Thanatos' fingers moved, squeezing Hermaphroditos' wrist.
"I'll learn," Hermaphroditos said. "I didn't choose this, but I choose to learn about it." His lips trembled. "I don't think I would have had children, anyway."
"Wouldn't you?" For a moment, the stars in death's eyes brightened.
Hermaphroditos smiled, bowing his head until his hair fell over his eyes. His hair, blond like his mother's. He wondered if he would see her again, or if it had been the last time she touched his heart, when she had answered his call to curse Salmacis' spring and bring his doom upon all men who bathed in it. If he could not have his gender, why should they?
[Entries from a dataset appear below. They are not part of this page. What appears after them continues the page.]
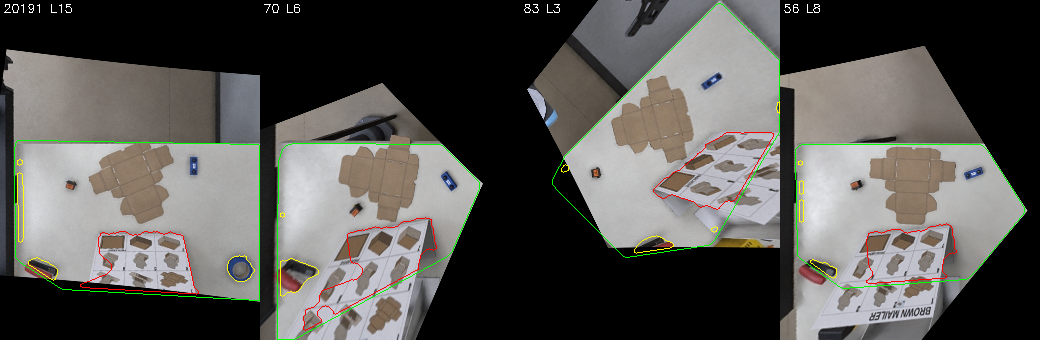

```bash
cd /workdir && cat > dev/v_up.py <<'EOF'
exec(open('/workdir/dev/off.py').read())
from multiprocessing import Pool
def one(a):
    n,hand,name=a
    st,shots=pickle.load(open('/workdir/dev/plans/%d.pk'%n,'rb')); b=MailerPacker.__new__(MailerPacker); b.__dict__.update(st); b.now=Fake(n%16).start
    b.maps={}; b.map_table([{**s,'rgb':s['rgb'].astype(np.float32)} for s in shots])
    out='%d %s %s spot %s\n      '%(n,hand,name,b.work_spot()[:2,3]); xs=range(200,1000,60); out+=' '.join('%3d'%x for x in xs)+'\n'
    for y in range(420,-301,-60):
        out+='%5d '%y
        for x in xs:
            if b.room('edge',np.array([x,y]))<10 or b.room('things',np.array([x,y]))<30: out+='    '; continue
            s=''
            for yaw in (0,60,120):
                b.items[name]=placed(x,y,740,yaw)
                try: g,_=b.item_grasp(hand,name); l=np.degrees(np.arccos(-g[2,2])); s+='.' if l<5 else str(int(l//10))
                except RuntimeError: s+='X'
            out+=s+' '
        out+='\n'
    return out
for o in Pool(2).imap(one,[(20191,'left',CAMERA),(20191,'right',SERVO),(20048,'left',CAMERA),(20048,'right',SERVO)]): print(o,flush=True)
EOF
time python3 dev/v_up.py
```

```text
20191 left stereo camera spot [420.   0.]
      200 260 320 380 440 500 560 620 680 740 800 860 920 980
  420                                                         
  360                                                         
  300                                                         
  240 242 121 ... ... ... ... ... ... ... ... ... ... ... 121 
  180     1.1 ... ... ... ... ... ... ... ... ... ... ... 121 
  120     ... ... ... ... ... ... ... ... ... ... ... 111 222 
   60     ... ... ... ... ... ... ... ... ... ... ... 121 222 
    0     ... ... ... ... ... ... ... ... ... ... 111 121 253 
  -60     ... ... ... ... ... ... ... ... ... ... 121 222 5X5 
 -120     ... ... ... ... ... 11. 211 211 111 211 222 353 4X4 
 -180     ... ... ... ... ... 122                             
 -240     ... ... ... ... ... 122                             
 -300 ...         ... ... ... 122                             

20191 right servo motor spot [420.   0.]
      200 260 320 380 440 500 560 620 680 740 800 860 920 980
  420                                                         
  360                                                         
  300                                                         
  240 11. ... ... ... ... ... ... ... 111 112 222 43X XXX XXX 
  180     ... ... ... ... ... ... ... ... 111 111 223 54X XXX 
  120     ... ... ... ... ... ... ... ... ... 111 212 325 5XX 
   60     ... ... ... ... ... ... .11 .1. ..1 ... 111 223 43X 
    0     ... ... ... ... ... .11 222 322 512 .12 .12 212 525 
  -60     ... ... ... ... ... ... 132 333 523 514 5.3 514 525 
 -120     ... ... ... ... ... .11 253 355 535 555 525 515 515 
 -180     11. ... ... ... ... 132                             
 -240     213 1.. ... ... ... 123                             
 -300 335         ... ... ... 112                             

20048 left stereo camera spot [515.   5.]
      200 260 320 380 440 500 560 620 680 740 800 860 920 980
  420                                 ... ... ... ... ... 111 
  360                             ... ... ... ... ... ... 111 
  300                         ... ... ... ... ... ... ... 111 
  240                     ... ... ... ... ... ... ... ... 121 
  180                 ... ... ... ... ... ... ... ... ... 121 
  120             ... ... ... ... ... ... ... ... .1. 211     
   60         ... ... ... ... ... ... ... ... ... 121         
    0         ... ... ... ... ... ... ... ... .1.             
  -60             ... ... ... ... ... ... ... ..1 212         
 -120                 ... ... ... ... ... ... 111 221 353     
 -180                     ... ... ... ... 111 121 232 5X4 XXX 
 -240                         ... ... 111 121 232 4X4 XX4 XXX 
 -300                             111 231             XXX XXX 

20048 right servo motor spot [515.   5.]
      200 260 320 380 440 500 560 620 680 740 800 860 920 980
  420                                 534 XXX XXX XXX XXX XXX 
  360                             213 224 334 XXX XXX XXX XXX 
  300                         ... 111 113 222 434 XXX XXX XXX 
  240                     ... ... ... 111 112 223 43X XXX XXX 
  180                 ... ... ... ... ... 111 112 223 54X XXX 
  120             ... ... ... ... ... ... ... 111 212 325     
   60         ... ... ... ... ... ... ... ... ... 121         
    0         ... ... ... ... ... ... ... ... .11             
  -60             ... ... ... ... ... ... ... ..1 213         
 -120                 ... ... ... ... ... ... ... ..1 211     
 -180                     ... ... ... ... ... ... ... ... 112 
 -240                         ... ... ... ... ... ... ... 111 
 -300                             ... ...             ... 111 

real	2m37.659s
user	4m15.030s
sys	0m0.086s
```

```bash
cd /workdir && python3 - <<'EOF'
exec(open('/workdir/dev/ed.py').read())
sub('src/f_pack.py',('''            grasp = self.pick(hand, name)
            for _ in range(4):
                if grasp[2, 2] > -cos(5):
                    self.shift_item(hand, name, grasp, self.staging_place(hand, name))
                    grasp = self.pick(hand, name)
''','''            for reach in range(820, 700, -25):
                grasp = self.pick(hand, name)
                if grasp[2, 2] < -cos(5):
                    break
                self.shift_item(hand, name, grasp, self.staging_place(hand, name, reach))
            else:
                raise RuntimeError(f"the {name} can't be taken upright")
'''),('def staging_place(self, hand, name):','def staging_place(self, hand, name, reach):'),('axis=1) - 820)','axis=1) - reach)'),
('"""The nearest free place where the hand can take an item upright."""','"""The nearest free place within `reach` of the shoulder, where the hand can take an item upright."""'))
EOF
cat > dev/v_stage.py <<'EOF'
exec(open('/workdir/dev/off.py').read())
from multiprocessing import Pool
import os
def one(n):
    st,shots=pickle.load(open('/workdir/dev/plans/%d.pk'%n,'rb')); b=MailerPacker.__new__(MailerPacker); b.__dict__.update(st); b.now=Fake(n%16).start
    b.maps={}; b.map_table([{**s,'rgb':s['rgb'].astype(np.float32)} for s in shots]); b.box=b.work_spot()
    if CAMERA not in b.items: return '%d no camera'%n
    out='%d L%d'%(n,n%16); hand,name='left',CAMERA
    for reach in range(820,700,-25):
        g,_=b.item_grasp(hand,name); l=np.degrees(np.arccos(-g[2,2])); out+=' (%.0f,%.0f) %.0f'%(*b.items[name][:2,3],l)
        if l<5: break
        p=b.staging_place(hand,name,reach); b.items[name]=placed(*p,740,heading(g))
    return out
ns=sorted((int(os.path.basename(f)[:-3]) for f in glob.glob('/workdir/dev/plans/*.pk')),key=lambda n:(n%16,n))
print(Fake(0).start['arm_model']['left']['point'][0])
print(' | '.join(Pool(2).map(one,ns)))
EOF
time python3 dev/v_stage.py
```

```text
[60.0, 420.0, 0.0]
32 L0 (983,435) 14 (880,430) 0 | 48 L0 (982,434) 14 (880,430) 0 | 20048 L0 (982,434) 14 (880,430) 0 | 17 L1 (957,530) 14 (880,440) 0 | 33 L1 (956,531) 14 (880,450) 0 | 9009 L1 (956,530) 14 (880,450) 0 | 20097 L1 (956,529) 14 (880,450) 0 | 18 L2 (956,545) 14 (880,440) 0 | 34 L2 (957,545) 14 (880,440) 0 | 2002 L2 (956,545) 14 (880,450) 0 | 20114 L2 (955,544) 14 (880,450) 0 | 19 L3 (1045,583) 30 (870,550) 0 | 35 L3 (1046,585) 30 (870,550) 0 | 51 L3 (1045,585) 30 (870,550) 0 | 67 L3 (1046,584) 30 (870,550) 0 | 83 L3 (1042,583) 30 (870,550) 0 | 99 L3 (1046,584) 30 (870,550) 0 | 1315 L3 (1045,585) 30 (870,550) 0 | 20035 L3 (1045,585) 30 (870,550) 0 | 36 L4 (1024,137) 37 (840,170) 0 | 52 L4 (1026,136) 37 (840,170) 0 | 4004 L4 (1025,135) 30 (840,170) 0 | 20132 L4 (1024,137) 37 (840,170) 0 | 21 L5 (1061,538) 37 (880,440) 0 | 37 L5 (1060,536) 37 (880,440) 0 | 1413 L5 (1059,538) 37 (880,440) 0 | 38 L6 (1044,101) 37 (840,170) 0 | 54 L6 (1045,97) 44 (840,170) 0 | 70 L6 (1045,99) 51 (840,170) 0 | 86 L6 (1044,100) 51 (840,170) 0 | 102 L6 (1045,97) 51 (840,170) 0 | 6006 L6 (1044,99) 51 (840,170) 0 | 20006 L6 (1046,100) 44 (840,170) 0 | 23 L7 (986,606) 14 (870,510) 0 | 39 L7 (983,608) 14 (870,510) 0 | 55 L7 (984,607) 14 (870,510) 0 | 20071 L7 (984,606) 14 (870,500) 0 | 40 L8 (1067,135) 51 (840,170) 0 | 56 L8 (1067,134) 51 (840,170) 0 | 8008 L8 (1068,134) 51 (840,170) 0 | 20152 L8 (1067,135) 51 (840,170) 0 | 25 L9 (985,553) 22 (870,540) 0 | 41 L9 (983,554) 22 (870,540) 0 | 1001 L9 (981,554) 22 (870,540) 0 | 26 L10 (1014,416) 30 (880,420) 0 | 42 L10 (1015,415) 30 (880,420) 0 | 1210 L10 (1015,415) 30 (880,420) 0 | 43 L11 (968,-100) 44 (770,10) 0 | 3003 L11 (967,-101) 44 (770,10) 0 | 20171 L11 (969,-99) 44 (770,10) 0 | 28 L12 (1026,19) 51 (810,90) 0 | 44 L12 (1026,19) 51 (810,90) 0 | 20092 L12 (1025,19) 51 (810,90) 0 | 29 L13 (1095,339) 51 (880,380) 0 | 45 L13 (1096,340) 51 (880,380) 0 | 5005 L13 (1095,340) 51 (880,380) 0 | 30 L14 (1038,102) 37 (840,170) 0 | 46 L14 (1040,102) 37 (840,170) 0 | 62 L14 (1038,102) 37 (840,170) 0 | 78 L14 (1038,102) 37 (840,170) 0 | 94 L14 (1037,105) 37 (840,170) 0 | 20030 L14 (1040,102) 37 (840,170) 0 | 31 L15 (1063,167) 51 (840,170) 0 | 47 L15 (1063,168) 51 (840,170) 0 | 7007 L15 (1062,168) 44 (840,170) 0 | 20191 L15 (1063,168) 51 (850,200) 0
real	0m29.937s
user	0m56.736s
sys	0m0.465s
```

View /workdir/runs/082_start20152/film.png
He laughed, then stopped suddenly. "It was a dream, wasn't it? Trying to be like others. No-one can be the same as others."
"It was not a bad dream."
"It was not a true dream." Hermaphroditos brought Thanatos' fingers to his lips. Death's skin tasted of ashes. "Time to wake up."
He rose to his knees, then to his feet. He walked into the water, which parted for him, for the child of Aphrodite Cytherea, merged with the nymph the spring had birthed.
Thanatos watched him leave. Then he dipped his hand in the water and watched the blood of the nymph stain it and dissipate in it.
Hermaphroditos' curse would bring him often to this shore.